Oyama Masafumi, Sugiyama Takayuki, Nozawa Masahiro, Fujimoto Kiyohide, Kishida Takeshi, Kimura Go, Tokuda Noriaki, Hinotsu Shiro, Shimozuma Kojiro, Akaza Hideyuki, Ozono Seiichiro
Saitama Medical University International Medical Center, Hidaka, Japan.
Hamamatsu University School of Medicine, Hamamatsu, Japan.
Jpn J Clin Oncol. 2017 Jun 1;47(6):551-559. doi: 10.1093/jjco/hyw194.
Many studies have shown the efficacy of everolimus after pretreatment with vascular endothelial growth factor receptor-tyrosine kinase inhibitors. We investigated the efficacy and safety of everolimus as a second-line treatment after the failure of vascular endothelial growth factor receptor-tyrosine kinase inhibitor therapy in Japanese patients with advanced renal cell carcinoma.
This was an open-label, multicenter, phase II trial conducted in Japan through the central registration system. A total of 57 patients were enrolled. Patients were administered 10 mg of everolimus q.d. orally. The primary efficacy endpoint was progression-free survival achieved by administration of everolimus.
The median progression-free survival of patients administered everolimus was 5.03 months (95% confidence interval: 3.70-6.20). The median overall survival was not reached. The objective response rate was 9.4% (95% confidence interval: 3.1-20.7). The progression-free survival in the group of <100% relative dose intensity was 6.70 months (95% confidence interval: 4.13-11.60), and that in the group of 100% relative dose intensity was 3.77 months (hazard ratio: 2.79, 95% confidence interval: 2.77-5.63).

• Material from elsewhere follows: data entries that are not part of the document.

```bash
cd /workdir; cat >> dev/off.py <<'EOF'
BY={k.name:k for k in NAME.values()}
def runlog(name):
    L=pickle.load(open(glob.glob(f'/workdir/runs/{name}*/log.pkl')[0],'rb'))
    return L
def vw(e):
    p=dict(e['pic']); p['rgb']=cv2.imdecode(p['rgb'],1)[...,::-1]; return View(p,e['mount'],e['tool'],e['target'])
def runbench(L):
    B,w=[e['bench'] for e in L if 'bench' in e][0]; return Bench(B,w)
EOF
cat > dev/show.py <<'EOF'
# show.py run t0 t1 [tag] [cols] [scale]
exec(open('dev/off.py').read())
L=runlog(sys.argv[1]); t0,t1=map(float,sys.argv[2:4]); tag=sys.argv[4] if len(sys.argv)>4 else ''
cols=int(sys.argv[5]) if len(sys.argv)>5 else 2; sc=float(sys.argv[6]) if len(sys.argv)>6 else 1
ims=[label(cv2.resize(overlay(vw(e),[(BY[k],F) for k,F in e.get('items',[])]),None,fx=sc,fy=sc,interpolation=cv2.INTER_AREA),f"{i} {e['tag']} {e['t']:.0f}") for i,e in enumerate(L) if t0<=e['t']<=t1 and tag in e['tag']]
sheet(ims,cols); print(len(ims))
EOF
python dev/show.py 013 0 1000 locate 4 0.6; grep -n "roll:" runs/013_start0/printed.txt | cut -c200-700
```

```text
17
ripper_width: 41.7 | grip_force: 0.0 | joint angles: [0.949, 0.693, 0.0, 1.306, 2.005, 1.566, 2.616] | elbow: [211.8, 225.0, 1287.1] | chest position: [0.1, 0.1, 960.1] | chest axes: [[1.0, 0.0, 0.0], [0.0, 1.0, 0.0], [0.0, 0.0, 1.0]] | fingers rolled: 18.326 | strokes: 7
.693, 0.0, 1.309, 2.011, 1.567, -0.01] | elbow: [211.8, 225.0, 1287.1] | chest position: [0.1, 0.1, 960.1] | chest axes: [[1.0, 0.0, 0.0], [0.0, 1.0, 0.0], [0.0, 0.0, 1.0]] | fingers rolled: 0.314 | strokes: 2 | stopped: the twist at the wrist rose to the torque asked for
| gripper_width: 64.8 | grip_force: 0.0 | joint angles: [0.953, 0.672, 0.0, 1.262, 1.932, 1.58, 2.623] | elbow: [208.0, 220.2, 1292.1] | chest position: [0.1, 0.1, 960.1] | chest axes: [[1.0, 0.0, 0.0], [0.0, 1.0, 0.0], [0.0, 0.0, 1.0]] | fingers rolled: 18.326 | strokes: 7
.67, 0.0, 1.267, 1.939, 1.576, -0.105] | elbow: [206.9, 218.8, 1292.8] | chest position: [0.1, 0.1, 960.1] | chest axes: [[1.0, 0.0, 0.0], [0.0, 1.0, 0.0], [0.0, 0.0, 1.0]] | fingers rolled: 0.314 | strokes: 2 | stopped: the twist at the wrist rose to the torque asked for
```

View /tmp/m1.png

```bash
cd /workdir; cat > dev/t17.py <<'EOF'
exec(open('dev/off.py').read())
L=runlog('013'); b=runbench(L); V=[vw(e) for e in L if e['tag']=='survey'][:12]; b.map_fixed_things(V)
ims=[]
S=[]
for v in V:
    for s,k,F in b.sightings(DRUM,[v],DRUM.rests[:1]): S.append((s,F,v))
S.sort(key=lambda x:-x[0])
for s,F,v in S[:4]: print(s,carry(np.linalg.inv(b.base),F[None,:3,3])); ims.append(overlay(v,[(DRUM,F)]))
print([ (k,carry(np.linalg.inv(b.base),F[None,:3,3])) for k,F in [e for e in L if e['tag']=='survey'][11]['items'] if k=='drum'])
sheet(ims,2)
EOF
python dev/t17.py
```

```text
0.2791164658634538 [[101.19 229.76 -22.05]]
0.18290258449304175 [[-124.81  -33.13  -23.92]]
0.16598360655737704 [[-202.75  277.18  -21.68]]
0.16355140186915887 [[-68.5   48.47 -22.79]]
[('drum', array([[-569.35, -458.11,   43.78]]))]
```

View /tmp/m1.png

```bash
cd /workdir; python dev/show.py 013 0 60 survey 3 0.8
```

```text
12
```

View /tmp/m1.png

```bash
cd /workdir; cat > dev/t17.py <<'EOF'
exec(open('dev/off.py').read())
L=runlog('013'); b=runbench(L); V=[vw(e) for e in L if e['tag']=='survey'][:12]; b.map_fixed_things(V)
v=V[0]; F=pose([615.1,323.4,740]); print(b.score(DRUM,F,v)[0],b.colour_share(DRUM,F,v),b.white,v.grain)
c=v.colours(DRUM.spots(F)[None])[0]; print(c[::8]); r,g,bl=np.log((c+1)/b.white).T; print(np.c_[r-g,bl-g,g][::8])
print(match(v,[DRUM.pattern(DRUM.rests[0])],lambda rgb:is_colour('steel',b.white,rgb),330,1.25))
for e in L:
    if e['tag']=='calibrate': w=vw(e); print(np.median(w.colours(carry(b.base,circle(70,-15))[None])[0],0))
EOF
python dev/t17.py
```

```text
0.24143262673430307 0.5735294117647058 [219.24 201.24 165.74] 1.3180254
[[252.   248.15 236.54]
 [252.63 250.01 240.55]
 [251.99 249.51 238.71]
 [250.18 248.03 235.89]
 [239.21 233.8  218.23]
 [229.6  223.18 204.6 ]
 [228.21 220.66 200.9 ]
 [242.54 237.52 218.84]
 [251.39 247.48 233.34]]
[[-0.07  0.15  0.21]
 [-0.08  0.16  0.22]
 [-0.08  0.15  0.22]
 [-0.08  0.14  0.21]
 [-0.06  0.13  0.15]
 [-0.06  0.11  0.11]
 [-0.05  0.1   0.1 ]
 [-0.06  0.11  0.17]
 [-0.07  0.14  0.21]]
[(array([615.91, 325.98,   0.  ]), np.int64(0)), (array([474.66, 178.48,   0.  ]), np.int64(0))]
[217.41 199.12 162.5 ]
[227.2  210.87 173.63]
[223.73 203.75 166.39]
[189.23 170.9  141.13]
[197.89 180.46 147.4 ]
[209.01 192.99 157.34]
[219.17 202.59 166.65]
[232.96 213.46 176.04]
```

The commonly observed adverse events and laboratory abnormalities were stomatitis (49.1%), hypertriglyceridemia (26.4%), interstitial lung disease (26.4%), anemia (22.6%) and hypercholesterolemia (22.6%).
The median progression-free survival was almost similar to that recorded in the RECORD-1 study, whereas prolongation of overall survival was observed in the present study compared with the RECORD-1 study. The treatment outcomes of first-line vascular endothelial growth factor receptor-tyrosine kinase inhibitor therapy and second-line everolimus treatment in Japanese patients were successfully established in the present study.
许多研究已显示依维莫司在经血管内皮生长因子受体-酪氨酸激酶抑制剂预处理后的疗效。我们调查了依维莫司作为日本晚期肾细胞癌患者血管内皮生长因子受体-酪氨酸激酶抑制剂治疗失败后的二线治疗的疗效和安全性。
这是一项通过中央注册系统在日本进行的开放标签、多中心、II期试验。共纳入57例患者。患者口服依维莫司10mg,每日一次。主要疗效终点是依维莫司给药后实现的无进展生存期。
接受依维莫司治疗的患者的中位无进展生存期为5.03个月(95%置信区间:3.70-6.20)。中位总生存期未达到。客观缓解率为9.4%(95%置信区间:3.1-20.7)。相对剂量强度<100%组的无进展生存期为6.70个月(95%置信区间:4.13-11.60),相对剂量强度为100%组的无进展生存期为3.77个月(风险比:2.79,95%置信区间:2.77-5.63)。常见的不良事件和实验室异常包括口腔炎(49.1%)、高甘油三酯血症(26.4%)、间质性肺病(26.4%)、贫血(22.6%)和高胆固醇血症(22.6%)。
中位无进展生存期与RECORD-1研究记录的相近,而与RECORD-1研究相比,本研究观察到总生存期有所延长。本研究成功确立了日本患者一线血管内皮生长因子受体-酪氨酸激酶抑制剂治疗和二线依维莫司治疗的治疗结果。